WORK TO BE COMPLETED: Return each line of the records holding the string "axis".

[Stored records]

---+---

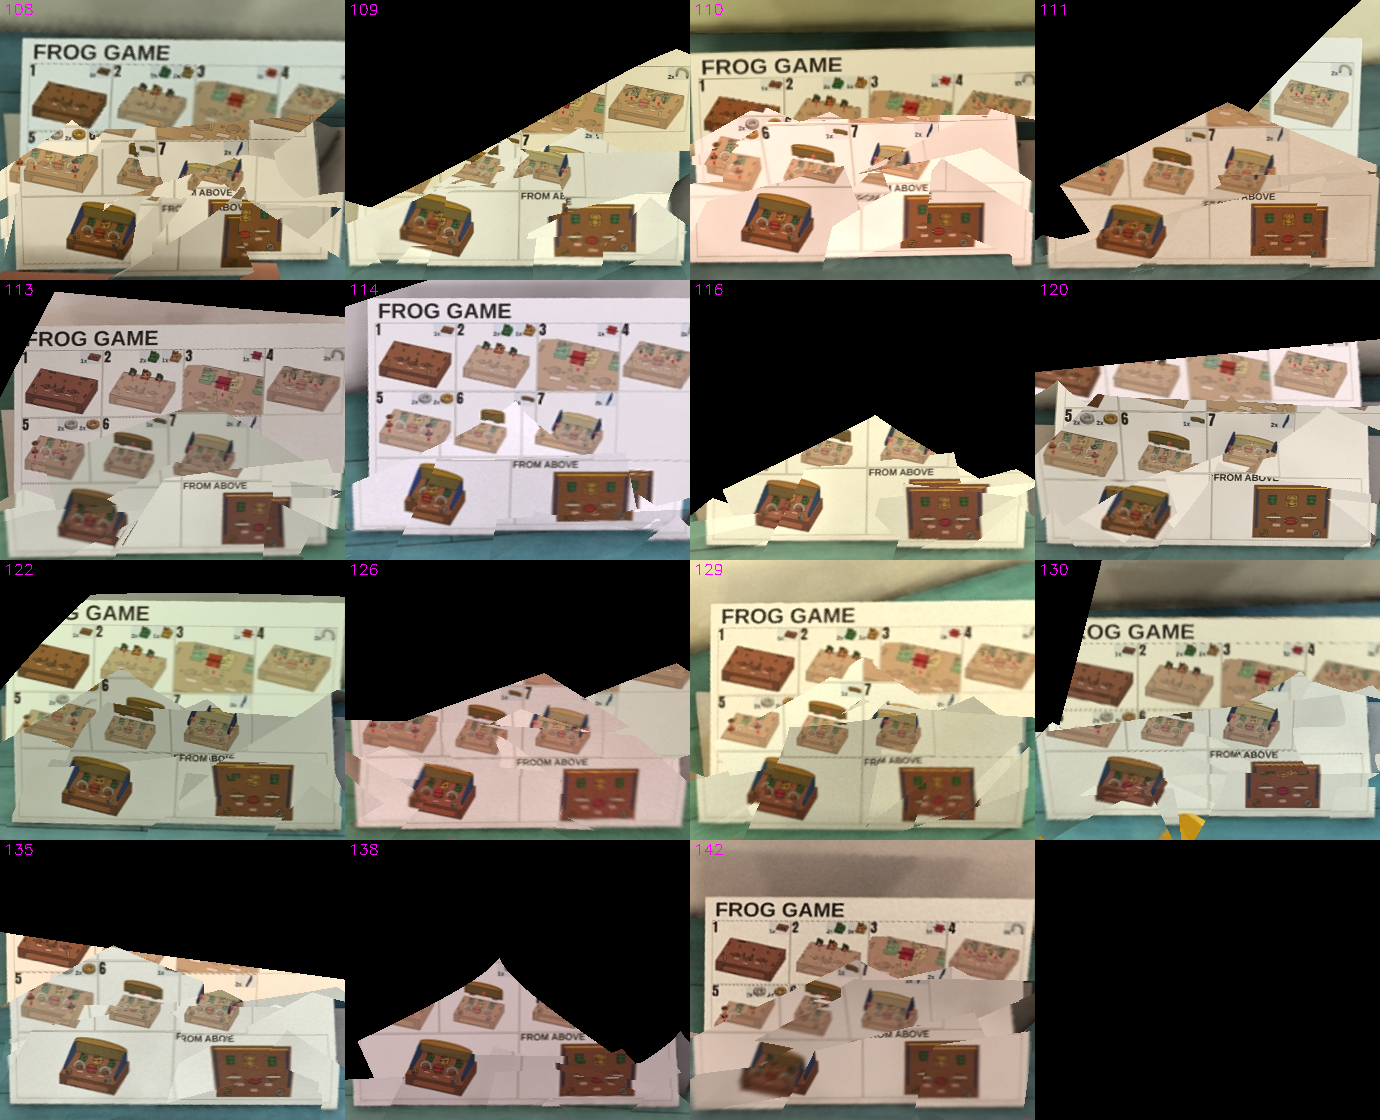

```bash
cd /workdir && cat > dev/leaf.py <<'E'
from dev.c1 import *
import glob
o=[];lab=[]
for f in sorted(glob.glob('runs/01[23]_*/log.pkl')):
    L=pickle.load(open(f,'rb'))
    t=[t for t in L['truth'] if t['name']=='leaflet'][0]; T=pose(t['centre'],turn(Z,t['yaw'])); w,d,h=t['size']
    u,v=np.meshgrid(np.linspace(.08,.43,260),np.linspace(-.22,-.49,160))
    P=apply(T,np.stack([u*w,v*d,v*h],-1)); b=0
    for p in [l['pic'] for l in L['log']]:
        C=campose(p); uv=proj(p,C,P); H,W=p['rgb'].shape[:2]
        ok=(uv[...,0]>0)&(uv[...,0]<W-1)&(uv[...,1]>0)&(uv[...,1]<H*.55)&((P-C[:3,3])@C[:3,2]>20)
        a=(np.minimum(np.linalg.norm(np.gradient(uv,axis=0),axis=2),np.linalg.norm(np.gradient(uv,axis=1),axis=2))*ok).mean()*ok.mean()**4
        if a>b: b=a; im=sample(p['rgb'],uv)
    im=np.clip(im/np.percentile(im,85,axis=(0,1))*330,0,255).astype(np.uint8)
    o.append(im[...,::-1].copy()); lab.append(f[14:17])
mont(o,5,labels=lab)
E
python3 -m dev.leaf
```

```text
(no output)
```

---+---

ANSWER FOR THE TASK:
        a=(np.minimum(np.linalg.norm(np.gradient(uv,axis=0),axis=2),np.linalg.norm(np.gradient(uv,axis=1),axis=2))*ok).mean()*ok.mean()**4
    im=np.clip(im/np.percentile(im,85,axis=(0,1))*330,0,255).astype(np.uint8)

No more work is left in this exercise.